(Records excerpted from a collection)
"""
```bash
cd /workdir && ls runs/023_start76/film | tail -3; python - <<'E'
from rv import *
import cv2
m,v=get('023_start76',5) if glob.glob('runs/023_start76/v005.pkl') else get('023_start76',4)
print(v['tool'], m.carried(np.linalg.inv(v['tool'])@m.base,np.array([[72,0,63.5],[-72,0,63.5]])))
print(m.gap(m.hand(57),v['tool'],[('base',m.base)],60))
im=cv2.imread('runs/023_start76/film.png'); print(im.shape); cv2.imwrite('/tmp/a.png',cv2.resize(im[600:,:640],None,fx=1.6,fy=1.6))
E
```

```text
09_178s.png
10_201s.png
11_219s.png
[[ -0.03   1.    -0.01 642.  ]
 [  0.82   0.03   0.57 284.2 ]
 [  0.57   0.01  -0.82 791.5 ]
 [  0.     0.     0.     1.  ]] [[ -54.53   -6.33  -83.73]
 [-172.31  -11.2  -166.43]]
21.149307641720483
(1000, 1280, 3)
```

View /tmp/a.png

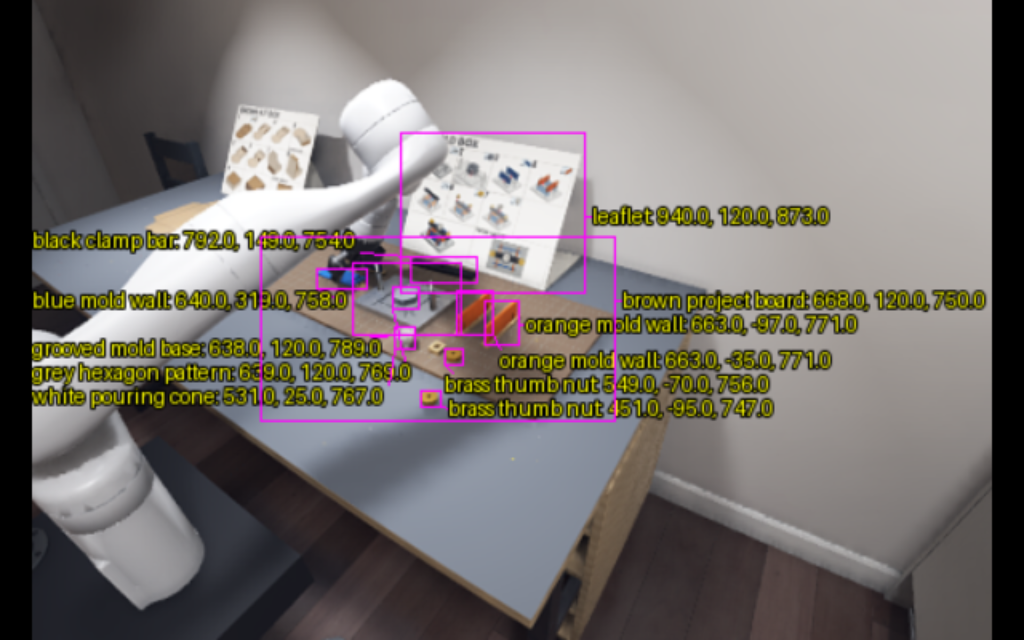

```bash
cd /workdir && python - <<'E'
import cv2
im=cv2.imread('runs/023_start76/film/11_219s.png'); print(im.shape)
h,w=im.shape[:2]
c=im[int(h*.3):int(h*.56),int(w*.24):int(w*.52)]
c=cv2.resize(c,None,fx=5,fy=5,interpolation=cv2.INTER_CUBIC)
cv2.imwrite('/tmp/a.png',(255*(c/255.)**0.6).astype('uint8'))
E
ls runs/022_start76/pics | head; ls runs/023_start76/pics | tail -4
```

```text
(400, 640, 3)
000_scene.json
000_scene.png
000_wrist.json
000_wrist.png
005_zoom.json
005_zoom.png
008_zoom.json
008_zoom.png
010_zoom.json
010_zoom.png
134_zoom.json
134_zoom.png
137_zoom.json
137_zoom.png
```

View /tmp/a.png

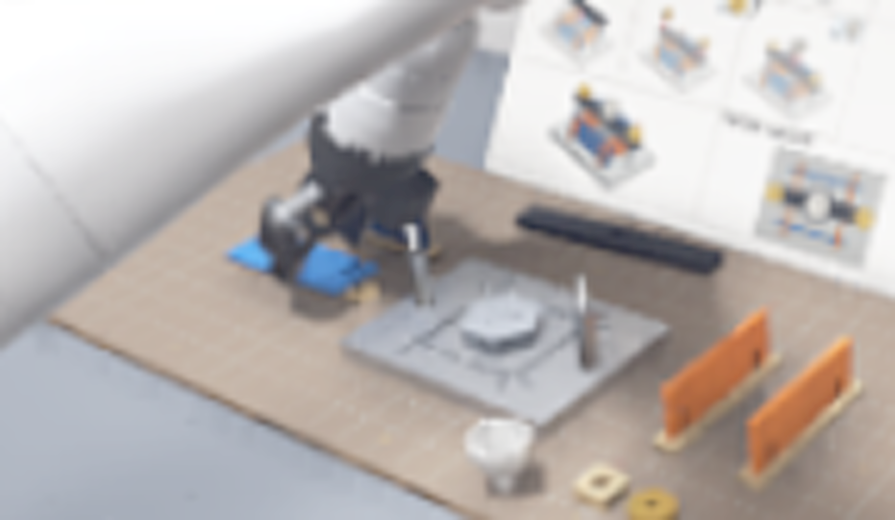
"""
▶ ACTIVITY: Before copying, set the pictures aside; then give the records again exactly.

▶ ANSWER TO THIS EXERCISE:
```bash
cd /workdir && ls runs/023_start76/film | tail -3; python - <<'E'
from rv import *
import cv2
m,v=get('023_start76',5) if glob.glob('runs/023_start76/v005.pkl') else get('023_start76',4)
print(v['tool'], m.carried(np.linalg.inv(v['tool'])@m.base,np.array([[72,0,63.5],[-72,0,63.5]])))
print(m.gap(m.hand(57),v['tool'],[('base',m.base)],60))
im=cv2.imread('runs/023_start76/film.png'); print(im.shape); cv2.imwrite('/tmp/a.png',cv2.resize(im[600:,:640],None,fx=1.6,fy=1.6))
E
```

```text
09_178s.png
10_201s.png
11_219s.png
[[ -0.03   1.    -0.01 642.  ]
 [  0.82   0.03   0.57 284.2 ]
 [  0.57   0.01  -0.82 791.5 ]
 [  0.     0.     0.     1.  ]] [[ -54.53   -6.33  -83.73]
 [-172.31  -11.2  -166.43]]
21.149307641720483
(1000, 1280, 3)
```

View /tmp/a.png


```bash
cd /workdir && python - <<'E'
import cv2
im=cv2.imread('runs/023_start76/film/11_219s.png'); print(im.shape)
h,w=im.shape[:2]
c=im[int(h*.3):int(h*.56),int(w*.24):int(w*.52)]
c=cv2.resize(c,None,fx=5,fy=5,interpolation=cv2.INTER_CUBIC)
cv2.imwrite('/tmp/a.png',(255*(c/255.)**0.6).astype('uint8'))
E
ls runs/022_start76/pics | head; ls runs/023_start76/pics | tail -4
```

```text
(400, 640, 3)
000_scene.json
000_scene.png
000_wrist.json
000_wrist.png
005_zoom.json
005_zoom.png
008_zoom.json
008_zoom.png
010_zoom.json
010_zoom.png
134_zoom.json
134_zoom.png
137_zoom.json
137_zoom.png
```

View /tmp/a.png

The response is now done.